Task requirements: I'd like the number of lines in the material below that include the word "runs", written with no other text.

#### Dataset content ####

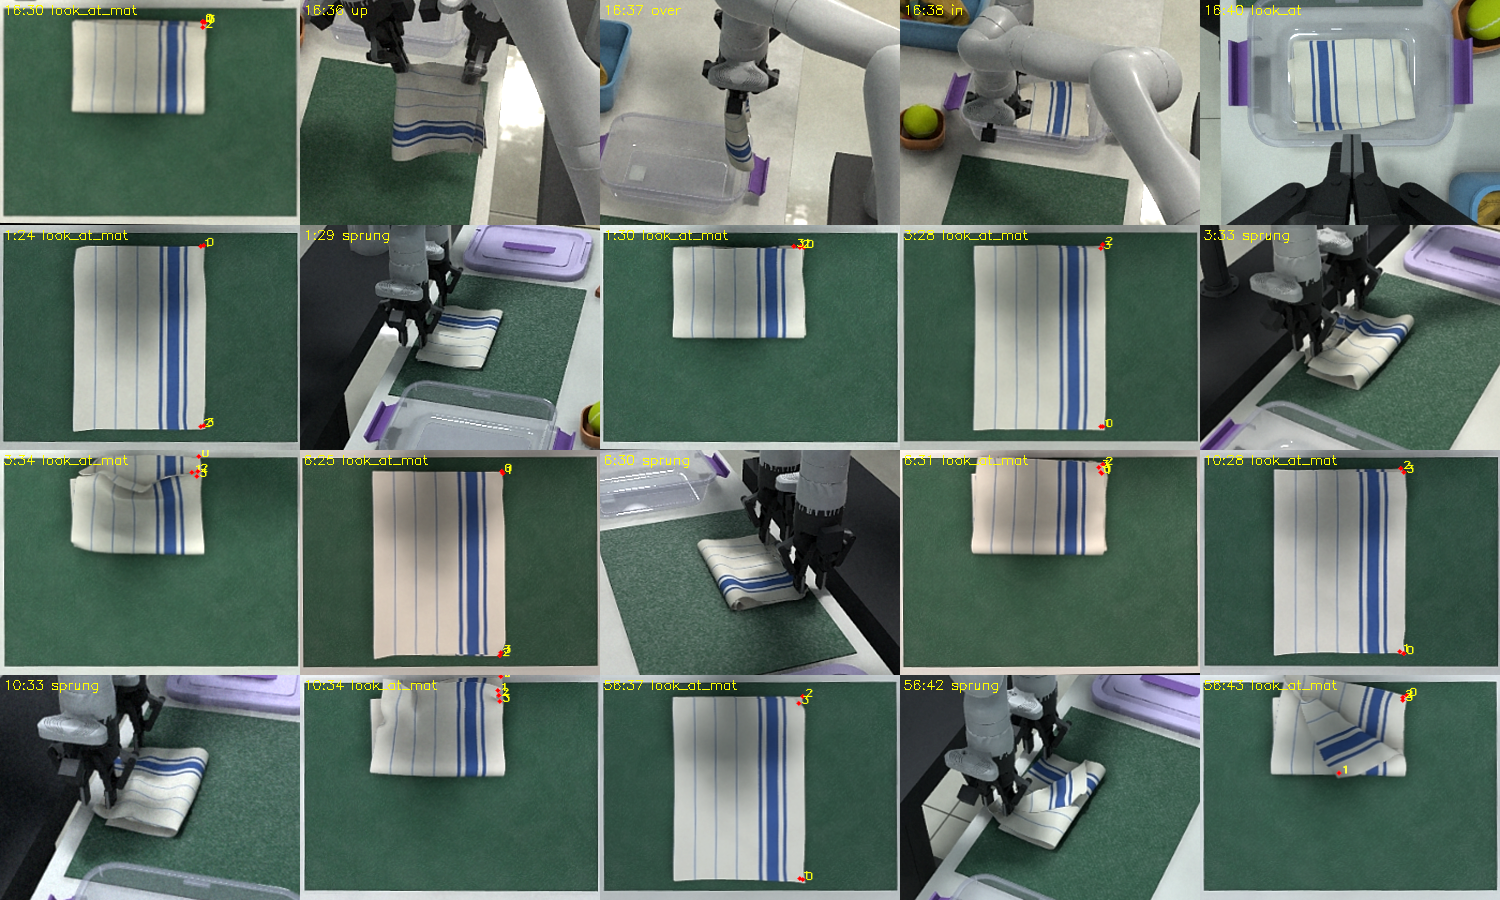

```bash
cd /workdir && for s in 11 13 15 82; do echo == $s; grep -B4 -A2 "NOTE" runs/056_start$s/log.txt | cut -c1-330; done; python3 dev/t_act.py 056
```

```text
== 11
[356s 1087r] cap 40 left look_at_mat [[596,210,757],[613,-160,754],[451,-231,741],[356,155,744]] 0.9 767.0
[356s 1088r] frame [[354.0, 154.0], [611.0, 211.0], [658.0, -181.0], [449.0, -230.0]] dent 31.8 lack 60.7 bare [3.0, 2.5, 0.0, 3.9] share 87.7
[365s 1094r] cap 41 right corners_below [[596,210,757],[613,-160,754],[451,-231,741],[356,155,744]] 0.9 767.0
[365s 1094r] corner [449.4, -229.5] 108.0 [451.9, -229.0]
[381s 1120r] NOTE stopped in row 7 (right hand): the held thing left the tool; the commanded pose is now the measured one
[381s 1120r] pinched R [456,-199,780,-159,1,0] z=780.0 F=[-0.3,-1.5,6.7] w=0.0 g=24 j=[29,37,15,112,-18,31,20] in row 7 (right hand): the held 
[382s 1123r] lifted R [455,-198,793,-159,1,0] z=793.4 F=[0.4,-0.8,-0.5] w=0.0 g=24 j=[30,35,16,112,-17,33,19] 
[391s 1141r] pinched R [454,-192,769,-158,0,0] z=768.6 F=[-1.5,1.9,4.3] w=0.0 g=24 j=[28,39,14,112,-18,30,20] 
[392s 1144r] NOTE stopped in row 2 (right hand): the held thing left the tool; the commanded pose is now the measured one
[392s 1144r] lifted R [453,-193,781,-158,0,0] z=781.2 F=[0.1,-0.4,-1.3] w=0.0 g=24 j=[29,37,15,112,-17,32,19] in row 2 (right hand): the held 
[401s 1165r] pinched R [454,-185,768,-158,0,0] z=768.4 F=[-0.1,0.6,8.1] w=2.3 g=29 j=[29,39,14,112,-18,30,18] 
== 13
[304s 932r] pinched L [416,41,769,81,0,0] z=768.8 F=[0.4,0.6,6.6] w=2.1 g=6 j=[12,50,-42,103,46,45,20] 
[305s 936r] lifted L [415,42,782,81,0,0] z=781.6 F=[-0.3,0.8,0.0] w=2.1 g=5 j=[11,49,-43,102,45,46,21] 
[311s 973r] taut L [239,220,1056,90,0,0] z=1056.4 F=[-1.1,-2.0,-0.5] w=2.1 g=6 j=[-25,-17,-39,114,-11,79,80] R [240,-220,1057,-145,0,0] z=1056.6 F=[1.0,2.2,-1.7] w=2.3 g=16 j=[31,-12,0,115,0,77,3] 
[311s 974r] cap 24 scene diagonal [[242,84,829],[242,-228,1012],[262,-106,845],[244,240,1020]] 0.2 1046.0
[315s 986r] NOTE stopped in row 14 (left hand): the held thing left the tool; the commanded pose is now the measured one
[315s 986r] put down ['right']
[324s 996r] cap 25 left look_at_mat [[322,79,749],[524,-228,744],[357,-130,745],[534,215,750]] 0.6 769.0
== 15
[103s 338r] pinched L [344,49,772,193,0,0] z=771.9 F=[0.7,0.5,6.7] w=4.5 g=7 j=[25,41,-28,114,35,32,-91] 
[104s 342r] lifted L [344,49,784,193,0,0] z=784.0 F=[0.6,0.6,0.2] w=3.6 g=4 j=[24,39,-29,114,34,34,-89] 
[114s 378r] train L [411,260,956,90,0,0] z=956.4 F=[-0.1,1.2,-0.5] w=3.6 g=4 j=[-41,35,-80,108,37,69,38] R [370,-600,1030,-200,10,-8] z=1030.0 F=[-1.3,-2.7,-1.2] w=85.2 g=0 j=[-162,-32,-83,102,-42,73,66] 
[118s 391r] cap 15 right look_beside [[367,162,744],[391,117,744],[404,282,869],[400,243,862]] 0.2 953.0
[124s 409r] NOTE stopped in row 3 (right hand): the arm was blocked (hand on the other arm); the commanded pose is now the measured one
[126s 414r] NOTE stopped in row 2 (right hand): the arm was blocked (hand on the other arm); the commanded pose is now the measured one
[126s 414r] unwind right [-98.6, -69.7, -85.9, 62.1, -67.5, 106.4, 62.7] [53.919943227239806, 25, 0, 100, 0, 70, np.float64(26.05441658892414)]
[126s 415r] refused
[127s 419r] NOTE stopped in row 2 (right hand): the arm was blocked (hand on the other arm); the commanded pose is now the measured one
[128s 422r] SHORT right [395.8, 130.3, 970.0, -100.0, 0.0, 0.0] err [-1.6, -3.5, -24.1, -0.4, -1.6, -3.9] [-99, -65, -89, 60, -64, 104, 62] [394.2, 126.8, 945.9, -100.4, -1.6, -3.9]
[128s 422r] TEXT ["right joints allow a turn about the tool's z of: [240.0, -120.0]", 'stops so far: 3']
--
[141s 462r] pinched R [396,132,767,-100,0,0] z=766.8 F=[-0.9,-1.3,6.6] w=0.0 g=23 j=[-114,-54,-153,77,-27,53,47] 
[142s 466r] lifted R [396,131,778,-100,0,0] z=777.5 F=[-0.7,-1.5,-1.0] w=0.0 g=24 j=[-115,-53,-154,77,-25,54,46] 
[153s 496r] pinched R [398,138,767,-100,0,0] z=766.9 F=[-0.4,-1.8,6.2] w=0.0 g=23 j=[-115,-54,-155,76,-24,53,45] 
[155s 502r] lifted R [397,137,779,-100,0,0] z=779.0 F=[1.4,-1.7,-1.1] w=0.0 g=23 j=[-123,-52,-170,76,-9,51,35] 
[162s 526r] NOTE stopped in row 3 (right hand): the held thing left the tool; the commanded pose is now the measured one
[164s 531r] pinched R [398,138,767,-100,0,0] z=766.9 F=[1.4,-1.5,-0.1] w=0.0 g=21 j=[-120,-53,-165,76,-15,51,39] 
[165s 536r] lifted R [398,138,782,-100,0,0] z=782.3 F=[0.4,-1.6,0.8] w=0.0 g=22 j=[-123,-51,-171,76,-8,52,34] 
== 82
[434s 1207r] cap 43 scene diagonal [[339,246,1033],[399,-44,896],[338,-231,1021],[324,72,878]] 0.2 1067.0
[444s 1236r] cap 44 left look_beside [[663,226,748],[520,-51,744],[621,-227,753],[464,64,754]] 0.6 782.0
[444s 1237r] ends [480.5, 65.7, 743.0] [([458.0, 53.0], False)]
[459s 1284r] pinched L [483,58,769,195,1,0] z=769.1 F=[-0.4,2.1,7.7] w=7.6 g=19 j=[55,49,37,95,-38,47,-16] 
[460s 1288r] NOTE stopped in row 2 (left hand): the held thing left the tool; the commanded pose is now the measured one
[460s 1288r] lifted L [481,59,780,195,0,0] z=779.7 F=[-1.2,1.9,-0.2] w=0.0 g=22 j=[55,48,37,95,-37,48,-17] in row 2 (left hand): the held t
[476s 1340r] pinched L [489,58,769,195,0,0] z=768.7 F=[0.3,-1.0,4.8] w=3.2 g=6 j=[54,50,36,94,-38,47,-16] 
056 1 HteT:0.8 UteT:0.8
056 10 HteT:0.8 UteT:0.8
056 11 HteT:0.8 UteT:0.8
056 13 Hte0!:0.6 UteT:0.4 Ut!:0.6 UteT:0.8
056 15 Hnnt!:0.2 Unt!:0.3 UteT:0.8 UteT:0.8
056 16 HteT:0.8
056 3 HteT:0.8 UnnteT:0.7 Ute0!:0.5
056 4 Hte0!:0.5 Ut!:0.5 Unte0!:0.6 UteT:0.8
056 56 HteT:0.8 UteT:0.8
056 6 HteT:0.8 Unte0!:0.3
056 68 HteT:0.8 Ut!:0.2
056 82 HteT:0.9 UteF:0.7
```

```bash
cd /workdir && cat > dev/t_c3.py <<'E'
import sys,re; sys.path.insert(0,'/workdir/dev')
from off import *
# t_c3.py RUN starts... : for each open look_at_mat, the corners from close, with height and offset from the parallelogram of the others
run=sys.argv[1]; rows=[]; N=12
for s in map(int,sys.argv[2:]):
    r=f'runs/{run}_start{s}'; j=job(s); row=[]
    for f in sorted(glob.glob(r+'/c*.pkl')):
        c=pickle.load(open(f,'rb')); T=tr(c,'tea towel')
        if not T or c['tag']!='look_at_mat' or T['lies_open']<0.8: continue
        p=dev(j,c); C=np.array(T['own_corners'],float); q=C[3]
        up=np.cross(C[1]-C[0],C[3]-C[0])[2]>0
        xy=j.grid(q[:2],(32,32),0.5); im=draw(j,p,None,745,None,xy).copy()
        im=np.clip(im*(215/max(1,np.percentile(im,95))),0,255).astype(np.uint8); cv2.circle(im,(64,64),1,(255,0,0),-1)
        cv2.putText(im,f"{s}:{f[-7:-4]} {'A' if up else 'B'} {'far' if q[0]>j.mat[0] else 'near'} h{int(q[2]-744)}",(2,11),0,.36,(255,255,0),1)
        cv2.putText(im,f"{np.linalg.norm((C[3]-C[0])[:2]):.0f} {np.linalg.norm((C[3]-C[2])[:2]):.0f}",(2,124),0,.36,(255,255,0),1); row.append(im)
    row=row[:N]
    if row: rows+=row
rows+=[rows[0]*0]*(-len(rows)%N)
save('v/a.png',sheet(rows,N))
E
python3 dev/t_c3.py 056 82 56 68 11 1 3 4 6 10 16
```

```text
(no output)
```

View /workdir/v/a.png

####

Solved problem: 2